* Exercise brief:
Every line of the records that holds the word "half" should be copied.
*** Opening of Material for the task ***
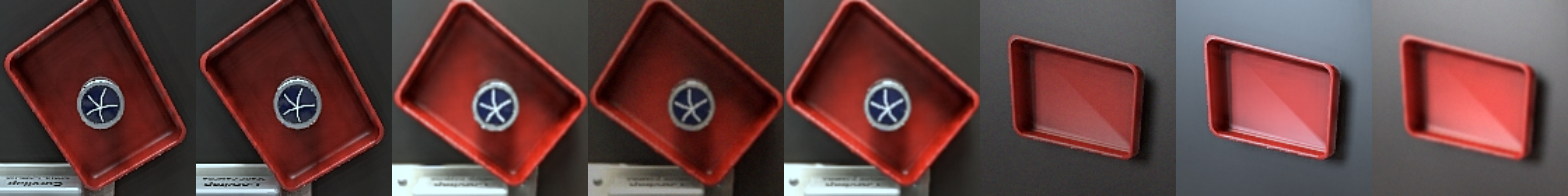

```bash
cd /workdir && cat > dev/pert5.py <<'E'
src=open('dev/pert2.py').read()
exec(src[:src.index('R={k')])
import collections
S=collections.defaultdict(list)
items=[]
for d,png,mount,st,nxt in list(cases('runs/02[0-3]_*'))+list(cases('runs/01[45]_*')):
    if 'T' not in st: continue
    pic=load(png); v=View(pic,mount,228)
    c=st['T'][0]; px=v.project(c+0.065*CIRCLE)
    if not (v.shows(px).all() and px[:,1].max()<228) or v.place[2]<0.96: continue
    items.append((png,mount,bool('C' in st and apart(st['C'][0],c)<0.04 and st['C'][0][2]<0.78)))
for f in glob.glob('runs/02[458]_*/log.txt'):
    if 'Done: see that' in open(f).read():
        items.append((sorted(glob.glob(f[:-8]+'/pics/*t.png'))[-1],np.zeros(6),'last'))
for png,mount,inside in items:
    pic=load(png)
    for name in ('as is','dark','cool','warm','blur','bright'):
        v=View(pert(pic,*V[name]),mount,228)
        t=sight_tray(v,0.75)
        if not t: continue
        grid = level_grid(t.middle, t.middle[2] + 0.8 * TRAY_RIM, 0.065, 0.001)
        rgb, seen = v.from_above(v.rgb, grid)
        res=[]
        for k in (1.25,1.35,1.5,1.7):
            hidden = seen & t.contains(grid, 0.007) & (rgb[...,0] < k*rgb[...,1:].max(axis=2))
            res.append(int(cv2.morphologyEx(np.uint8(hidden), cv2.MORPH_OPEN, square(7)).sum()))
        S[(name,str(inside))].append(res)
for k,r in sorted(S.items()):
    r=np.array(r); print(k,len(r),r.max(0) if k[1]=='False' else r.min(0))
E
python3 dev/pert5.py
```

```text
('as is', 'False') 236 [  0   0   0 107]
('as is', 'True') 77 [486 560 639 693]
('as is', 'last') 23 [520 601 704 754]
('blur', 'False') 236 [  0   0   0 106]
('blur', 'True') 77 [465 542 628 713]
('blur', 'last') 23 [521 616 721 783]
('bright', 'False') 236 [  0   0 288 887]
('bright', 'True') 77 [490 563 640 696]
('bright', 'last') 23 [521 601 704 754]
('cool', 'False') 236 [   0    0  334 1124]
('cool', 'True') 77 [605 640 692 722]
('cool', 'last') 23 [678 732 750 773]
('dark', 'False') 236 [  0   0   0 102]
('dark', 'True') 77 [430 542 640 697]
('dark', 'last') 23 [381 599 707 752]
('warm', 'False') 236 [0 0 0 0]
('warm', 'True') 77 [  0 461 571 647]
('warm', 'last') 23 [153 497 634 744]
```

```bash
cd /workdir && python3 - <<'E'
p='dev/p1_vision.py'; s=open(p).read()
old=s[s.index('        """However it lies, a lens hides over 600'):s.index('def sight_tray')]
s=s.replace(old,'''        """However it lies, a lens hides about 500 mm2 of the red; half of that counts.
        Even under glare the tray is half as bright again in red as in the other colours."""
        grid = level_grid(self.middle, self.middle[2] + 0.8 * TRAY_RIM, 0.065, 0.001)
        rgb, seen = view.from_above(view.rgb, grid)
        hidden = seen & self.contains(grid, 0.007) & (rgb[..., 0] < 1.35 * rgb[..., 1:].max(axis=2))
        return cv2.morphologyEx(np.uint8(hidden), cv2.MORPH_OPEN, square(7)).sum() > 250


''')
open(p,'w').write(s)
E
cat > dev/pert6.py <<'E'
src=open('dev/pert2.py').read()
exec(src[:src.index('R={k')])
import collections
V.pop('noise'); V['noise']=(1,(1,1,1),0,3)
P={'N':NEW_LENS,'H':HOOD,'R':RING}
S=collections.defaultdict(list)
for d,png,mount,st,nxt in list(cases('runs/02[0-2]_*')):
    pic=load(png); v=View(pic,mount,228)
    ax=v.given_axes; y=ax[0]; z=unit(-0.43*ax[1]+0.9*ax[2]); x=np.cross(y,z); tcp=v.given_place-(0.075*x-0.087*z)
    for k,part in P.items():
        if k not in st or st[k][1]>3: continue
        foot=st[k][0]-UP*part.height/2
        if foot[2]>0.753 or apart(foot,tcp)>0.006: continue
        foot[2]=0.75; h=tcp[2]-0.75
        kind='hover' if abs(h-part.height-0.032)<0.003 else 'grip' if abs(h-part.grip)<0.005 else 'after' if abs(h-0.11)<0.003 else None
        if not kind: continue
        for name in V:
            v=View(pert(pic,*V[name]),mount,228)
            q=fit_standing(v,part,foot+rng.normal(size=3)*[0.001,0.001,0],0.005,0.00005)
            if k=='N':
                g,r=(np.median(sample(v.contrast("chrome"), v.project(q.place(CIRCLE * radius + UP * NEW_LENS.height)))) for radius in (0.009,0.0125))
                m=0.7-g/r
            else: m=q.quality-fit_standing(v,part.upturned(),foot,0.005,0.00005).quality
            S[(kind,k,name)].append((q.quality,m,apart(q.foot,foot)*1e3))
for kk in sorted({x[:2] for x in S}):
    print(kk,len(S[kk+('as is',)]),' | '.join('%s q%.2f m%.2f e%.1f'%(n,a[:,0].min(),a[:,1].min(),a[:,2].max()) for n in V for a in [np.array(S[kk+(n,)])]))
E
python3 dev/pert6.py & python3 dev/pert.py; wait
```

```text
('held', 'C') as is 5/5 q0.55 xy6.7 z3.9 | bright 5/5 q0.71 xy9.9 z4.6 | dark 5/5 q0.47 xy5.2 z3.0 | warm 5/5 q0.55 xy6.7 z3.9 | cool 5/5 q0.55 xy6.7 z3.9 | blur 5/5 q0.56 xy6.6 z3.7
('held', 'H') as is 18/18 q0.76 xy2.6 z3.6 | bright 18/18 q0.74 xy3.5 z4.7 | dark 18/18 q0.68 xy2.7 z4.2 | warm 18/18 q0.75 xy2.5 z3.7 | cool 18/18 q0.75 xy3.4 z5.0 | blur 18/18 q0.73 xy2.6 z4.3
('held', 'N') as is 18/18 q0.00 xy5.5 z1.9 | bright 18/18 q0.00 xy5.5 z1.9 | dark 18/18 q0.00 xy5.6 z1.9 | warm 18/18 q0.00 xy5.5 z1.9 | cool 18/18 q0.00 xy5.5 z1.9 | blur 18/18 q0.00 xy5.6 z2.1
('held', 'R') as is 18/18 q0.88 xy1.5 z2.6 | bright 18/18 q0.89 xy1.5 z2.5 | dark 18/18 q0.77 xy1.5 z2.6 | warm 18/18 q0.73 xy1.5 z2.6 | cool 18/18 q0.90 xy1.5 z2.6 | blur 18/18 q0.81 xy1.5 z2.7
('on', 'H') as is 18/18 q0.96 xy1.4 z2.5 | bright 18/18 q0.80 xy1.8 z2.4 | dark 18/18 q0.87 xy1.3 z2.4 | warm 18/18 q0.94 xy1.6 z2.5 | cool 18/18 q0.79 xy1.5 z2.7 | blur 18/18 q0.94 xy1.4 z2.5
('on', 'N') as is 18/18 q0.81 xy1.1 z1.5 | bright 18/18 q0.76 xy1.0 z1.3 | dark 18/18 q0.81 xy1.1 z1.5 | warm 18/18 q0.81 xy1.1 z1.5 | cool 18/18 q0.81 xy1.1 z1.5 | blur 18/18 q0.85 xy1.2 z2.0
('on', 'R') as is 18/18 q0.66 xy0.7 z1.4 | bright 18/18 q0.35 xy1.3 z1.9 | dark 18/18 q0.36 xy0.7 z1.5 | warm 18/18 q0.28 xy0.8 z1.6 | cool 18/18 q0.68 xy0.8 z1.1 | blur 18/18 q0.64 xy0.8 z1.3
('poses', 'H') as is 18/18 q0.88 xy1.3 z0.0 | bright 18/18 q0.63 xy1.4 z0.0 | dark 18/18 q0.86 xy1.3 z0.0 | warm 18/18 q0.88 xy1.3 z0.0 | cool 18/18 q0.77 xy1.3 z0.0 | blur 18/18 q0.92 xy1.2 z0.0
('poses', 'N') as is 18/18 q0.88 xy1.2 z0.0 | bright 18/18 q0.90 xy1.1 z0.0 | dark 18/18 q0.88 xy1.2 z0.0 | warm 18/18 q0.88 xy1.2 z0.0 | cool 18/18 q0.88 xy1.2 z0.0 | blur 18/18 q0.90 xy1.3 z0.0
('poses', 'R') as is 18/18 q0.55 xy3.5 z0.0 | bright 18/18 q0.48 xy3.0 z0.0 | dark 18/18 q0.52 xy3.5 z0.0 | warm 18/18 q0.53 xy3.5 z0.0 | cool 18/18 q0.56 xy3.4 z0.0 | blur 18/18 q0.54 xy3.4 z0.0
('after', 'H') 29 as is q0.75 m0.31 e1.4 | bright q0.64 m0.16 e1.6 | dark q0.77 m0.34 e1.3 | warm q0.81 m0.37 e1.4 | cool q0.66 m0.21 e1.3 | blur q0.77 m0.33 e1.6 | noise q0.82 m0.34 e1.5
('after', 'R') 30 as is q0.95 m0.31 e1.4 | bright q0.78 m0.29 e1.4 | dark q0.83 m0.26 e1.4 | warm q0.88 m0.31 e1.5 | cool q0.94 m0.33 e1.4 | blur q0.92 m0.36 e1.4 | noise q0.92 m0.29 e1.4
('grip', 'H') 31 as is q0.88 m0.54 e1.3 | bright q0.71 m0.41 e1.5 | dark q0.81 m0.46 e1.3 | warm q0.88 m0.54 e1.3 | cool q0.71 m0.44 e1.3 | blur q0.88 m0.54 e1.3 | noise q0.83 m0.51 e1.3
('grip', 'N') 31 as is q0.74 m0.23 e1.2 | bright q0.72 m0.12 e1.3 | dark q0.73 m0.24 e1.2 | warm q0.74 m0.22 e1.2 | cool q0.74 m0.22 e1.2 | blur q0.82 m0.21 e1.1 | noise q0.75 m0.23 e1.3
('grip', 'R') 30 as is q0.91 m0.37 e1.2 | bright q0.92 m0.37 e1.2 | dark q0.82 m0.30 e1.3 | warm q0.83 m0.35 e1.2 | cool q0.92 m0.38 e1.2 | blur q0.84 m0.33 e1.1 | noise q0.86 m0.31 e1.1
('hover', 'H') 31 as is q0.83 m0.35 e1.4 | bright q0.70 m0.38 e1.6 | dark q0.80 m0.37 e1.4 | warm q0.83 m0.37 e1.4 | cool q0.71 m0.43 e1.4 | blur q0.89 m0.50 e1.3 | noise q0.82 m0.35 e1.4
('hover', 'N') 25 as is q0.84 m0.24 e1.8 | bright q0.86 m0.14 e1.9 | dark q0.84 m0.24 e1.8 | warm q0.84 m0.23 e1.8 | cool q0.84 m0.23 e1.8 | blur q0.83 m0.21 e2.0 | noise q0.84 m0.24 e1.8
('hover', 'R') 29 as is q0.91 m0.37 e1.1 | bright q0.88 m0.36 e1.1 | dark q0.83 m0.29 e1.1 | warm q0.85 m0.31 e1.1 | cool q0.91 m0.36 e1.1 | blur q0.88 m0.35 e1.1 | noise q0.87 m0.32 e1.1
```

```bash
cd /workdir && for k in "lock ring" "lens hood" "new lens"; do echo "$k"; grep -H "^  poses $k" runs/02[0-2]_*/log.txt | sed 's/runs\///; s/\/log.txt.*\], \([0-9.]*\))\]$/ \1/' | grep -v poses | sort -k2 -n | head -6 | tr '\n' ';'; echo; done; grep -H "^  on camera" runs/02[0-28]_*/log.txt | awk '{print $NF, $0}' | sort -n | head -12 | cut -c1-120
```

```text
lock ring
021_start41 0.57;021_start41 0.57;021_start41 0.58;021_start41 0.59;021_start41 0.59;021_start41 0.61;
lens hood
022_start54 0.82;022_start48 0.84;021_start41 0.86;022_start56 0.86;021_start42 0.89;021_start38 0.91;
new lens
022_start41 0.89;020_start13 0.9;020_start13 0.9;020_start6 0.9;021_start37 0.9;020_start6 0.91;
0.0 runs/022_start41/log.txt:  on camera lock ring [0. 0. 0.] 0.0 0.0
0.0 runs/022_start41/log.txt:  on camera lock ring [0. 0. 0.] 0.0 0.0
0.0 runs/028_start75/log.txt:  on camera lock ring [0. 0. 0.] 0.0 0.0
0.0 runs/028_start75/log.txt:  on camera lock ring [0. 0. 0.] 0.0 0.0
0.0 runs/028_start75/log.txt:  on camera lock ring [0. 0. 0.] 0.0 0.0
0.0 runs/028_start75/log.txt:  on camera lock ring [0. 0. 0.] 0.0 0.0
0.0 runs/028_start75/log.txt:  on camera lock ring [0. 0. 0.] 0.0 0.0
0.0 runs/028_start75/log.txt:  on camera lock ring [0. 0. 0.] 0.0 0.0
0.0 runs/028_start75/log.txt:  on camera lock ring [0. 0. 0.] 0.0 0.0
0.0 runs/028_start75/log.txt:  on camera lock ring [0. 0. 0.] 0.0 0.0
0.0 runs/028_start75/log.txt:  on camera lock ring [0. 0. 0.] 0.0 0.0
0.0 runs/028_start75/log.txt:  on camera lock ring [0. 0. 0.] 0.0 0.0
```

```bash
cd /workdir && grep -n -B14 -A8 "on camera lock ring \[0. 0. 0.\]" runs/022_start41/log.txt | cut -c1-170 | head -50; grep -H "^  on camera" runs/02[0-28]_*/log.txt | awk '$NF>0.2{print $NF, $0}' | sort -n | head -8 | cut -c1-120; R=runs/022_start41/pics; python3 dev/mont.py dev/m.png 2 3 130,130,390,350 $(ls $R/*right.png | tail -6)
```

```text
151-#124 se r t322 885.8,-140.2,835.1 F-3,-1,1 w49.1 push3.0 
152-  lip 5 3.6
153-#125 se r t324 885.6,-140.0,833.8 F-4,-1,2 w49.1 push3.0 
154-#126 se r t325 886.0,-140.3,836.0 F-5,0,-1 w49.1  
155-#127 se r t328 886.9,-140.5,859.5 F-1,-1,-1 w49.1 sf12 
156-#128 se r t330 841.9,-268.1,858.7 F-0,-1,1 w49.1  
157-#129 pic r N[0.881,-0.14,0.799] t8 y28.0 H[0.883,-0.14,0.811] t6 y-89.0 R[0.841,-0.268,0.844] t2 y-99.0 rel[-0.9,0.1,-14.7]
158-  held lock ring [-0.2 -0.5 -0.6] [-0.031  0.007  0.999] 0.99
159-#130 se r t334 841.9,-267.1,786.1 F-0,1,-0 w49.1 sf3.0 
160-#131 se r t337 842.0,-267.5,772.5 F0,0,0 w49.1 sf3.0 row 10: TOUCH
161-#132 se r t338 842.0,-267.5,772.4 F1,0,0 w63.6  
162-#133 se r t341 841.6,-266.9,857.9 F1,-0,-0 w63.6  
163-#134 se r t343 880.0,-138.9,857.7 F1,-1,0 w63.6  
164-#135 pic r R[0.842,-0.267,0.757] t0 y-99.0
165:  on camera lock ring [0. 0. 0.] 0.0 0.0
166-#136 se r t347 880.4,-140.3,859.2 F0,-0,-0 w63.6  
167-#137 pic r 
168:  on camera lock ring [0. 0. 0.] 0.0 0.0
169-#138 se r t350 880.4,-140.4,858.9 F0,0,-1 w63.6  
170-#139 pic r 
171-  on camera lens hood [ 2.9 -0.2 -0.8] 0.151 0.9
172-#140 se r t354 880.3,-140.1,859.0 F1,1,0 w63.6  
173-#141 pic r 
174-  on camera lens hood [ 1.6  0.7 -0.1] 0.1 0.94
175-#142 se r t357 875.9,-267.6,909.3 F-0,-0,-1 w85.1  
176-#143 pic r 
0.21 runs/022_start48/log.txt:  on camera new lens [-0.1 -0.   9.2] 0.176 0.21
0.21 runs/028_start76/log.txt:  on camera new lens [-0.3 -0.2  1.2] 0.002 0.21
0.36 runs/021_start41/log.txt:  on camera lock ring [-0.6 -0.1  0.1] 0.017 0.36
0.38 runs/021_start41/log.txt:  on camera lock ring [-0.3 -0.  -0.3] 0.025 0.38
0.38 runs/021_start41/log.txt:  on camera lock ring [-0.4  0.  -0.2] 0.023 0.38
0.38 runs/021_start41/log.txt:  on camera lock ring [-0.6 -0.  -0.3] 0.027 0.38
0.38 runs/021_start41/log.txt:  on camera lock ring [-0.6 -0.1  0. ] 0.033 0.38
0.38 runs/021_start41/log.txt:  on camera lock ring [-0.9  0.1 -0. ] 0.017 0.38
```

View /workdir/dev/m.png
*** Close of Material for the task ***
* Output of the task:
s=s.replace(old,'''        """However it lies, a lens hides about 500 mm2 of the red; half of that counts.
        Even under glare the tray is half as bright again in red as in the other colours."""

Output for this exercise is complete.